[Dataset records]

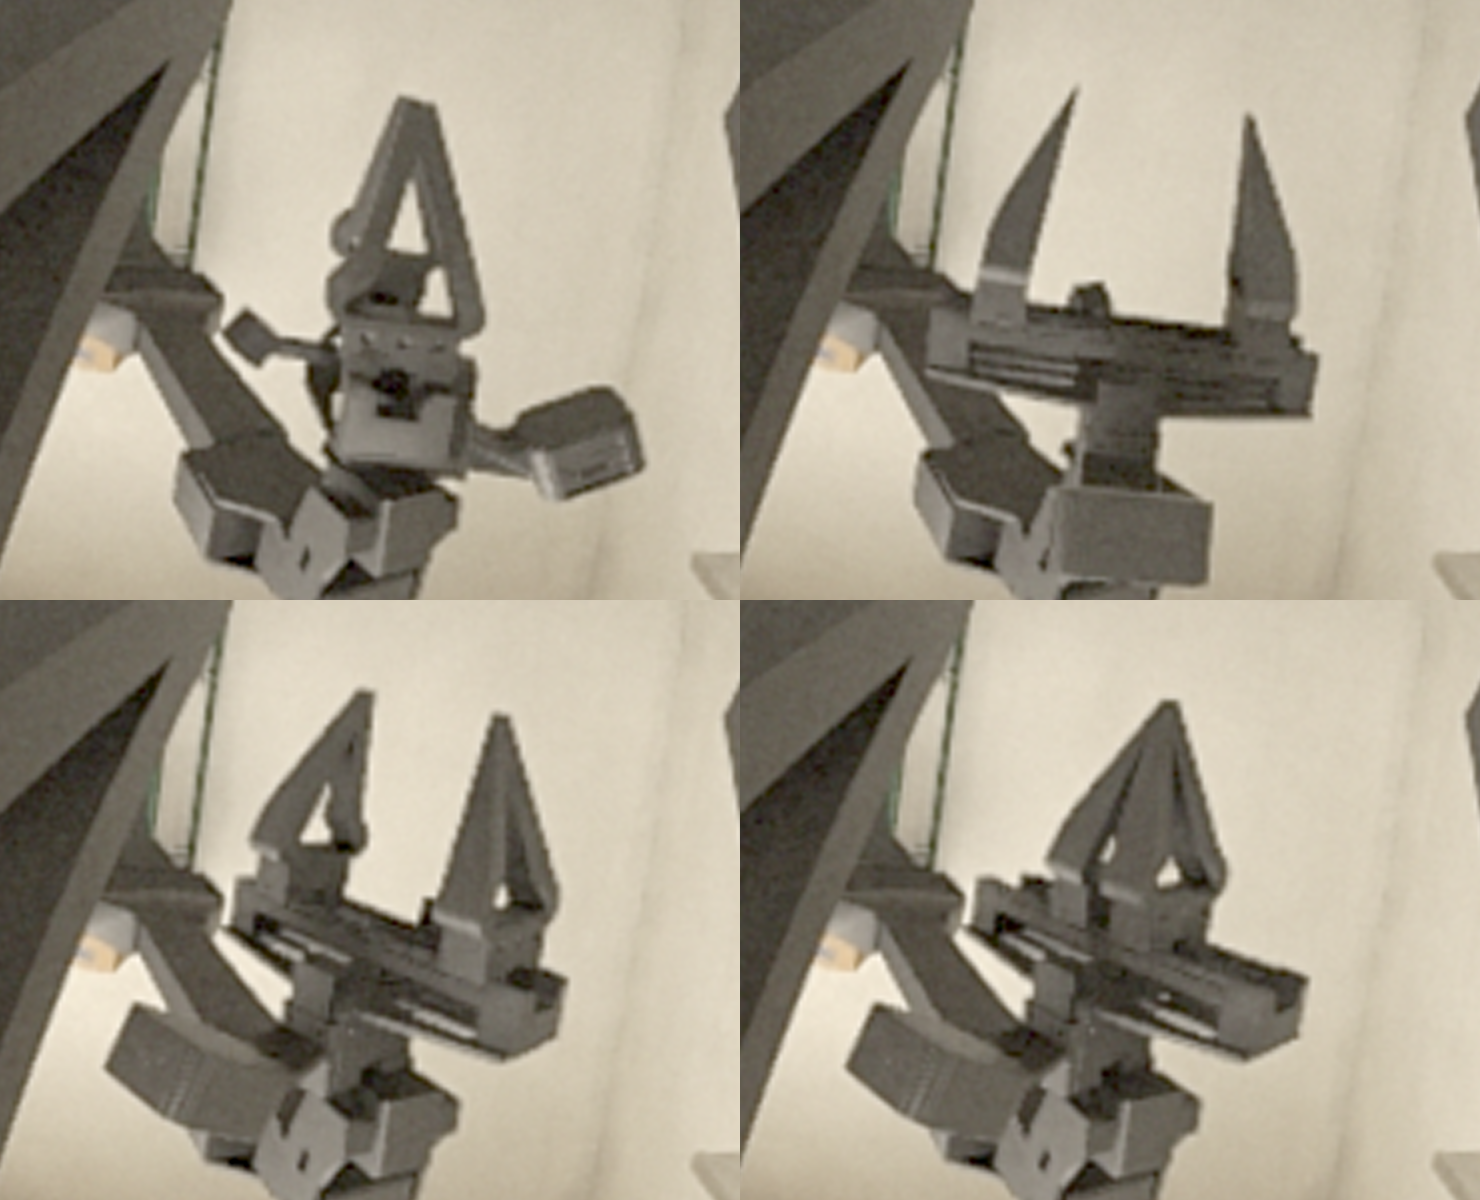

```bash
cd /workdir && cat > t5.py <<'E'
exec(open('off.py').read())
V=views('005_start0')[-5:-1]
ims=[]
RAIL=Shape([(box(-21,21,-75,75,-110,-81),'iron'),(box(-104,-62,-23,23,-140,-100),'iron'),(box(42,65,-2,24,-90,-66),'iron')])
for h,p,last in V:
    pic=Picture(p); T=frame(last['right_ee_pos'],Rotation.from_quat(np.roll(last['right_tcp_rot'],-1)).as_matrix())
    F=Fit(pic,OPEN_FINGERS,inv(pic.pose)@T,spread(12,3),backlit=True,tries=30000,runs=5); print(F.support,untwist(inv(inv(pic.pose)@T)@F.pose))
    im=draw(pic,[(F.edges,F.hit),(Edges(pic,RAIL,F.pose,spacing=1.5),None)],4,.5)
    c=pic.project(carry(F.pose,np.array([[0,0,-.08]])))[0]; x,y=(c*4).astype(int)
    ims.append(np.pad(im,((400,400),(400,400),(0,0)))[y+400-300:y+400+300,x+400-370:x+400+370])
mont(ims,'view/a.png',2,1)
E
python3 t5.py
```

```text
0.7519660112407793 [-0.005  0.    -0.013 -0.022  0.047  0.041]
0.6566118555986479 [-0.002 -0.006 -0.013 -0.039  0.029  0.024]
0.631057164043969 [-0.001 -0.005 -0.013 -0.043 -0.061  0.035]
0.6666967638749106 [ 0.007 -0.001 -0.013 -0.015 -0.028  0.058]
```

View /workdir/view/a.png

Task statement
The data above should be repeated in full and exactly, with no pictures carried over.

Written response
```bash
cd /workdir && cat > t5.py <<'E'
exec(open('off.py').read())
V=views('005_start0')[-5:-1]
ims=[]
RAIL=Shape([(box(-21,21,-75,75,-110,-81),'iron'),(box(-104,-62,-23,23,-140,-100),'iron'),(box(42,65,-2,24,-90,-66),'iron')])
for h,p,last in V:
    pic=Picture(p); T=frame(last['right_ee_pos'],Rotation.from_quat(np.roll(last['right_tcp_rot'],-1)).as_matrix())
    F=Fit(pic,OPEN_FINGERS,inv(pic.pose)@T,spread(12,3),backlit=True,tries=30000,runs=5); print(F.support,untwist(inv(inv(pic.pose)@T)@F.pose))
    im=draw(pic,[(F.edges,F.hit),(Edges(pic,RAIL,F.pose,spacing=1.5),None)],4,.5)
    c=pic.project(carry(F.pose,np.array([[0,0,-.08]])))[0]; x,y=(c*4).astype(int)
    ims.append(np.pad(im,((400,400),(400,400),(0,0)))[y+400-300:y+400+300,x+400-370:x+400+370])
mont(ims,'view/a.png',2,1)
E
python3 t5.py
```

```text
0.7519660112407793 [-0.005  0.    -0.013 -0.022  0.047  0.041]
0.6566118555986479 [-0.002 -0.006 -0.013 -0.039  0.029  0.024]
0.631057164043969 [-0.001 -0.005 -0.013 -0.043 -0.061  0.035]
0.6666967638749106 [ 0.007 -0.001 -0.013 -0.015 -0.028  0.058]
```

View /workdir/view/a.png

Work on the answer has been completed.